The data generated by smartphones and mobile devices has an enormous potential to capture the temporal and spatial dimensions of the city. Once collected and processed, this urban data can be used to recreate the daily dynamics of the city and its inhabitants. In this case, Blake Shaw used the data collected by Foursquare to show the exact time and places frequented by the users of that online platform.
The urban data presented has evidently a very narrow scope, namely the users of Foursquare. Nevertheless, it is still a quite interesting portrait of this focus group and its spatial behavior. Based on their preferences it is possible to compare different sectors of the city and find similarities within them, even if they are far away. In the same way it is possible to contrast different uses concentrated in zones adjacent zones.
Blake Shaw also presented the dynamic behind a coffee shop’s opening. How many check-ins does this place report? Who are the visitors of this place? Are they all related? He managed to show the word of mouth still influences (is it going to disappear anyhow?) the places that the people visit and like.
While some of the conclusions are obvious, (people eat more ice cream when the temperature increases), the urban data collected, still let us glimpse into the actual spatial practice of the inhabitants.

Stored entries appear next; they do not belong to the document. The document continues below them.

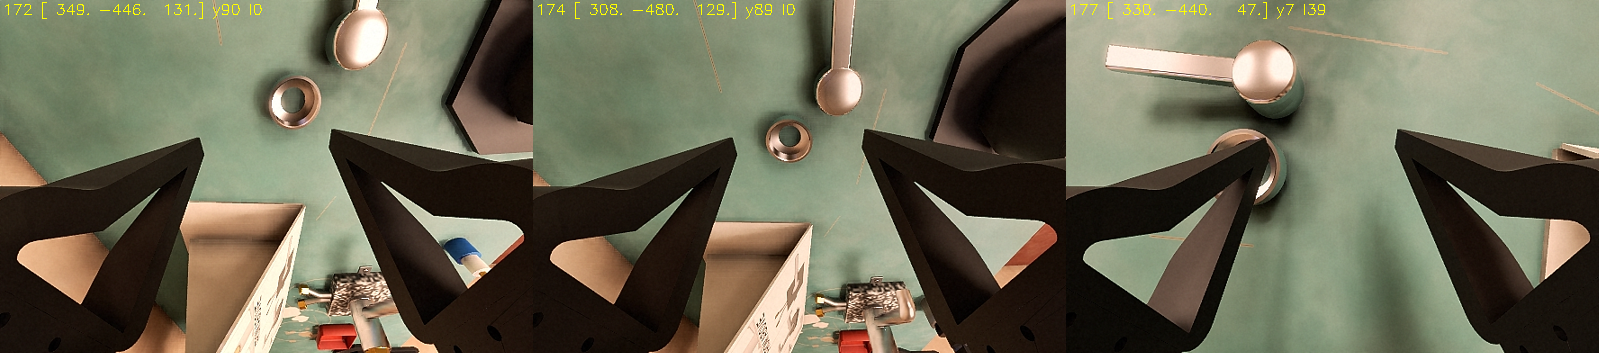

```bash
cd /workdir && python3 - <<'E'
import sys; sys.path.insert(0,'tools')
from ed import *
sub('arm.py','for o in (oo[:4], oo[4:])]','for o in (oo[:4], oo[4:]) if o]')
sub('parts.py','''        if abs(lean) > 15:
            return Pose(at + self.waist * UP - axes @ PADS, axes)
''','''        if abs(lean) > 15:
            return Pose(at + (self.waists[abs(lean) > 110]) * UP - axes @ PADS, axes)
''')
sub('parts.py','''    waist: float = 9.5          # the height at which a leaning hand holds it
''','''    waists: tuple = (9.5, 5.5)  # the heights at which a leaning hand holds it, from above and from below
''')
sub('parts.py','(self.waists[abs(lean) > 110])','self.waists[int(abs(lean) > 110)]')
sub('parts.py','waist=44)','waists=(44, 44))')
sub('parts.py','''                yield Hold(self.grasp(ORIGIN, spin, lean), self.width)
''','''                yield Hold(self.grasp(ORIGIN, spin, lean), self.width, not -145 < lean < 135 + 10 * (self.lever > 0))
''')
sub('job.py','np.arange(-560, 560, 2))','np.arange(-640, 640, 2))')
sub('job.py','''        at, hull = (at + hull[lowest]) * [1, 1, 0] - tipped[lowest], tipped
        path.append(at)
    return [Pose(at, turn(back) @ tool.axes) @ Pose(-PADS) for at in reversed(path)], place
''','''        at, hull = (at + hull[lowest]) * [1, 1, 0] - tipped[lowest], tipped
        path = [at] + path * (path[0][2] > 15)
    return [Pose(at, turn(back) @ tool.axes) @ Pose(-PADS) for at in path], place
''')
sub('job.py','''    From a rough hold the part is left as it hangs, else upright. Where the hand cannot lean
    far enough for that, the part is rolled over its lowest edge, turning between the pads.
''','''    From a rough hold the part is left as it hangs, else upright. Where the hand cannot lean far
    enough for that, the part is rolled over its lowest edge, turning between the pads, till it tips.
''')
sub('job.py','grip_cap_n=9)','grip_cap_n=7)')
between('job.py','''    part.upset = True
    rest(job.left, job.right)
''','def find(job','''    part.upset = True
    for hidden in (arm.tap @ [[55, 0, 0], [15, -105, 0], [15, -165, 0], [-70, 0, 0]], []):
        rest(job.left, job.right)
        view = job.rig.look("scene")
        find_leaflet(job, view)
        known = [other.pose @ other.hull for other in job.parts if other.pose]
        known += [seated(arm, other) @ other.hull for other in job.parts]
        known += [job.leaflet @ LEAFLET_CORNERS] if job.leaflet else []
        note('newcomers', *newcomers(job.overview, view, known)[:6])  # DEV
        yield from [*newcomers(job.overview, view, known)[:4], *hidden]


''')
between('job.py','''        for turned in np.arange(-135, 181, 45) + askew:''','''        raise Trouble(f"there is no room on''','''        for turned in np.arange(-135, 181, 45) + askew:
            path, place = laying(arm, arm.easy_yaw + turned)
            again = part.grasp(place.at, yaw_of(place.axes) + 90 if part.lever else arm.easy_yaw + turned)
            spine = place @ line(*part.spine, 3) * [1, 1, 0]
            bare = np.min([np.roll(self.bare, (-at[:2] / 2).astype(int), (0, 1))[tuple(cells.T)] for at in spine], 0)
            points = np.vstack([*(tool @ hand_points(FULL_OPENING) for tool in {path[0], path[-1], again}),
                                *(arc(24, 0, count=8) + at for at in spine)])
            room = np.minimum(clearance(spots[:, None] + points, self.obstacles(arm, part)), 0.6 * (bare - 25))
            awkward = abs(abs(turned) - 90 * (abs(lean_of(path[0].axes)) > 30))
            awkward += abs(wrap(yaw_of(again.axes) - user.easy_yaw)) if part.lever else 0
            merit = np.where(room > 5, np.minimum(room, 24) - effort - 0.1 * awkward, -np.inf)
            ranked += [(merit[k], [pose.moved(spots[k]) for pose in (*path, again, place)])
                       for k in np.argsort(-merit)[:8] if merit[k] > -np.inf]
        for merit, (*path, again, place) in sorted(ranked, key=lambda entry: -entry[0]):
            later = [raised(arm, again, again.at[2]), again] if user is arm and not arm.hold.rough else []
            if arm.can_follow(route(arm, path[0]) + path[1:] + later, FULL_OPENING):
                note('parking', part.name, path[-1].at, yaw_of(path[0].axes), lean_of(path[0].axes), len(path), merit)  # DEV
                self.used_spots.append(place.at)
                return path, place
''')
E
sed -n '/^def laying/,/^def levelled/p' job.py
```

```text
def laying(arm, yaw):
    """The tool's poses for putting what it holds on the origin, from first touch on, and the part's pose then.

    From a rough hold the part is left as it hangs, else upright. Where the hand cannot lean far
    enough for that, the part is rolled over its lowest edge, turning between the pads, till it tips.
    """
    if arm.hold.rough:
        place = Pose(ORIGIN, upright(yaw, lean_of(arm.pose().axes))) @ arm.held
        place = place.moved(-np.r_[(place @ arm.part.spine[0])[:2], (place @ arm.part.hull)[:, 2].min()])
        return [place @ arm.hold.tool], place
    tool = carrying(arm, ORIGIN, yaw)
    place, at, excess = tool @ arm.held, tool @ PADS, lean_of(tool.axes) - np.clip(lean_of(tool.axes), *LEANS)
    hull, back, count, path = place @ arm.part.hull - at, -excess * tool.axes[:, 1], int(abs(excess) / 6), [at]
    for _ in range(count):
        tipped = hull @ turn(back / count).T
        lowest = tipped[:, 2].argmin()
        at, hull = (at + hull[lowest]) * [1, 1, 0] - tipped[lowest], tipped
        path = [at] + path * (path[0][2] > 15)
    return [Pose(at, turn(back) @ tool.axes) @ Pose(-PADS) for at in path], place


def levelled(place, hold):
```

Regardless of the privacy concerns, a widespread use of this technique can provide excellent information for urban designers (and planners perhaps?) about the actual nature of that “black square”.
This conference was originally presented in the urban data conference called DataGotham.
“Blake Shaw is currently a Data Scientist at Foursquare, a location-based service that helps people keep up with friends and discover new places. At this NYC startup, Shaw applies machine-learning algorithms to large spatiotemporal datasets in order to better understand patterns of human mobility. Shaw holds a Ph.D. in Computer Science from Columbia University, and his research has appeared at a variety of conferences including NIPS, ICML and AISTAT. Shaw was also the lead developer of CabSense, a mobile app for predicting the best street corners in New York City for catching taxicabs.”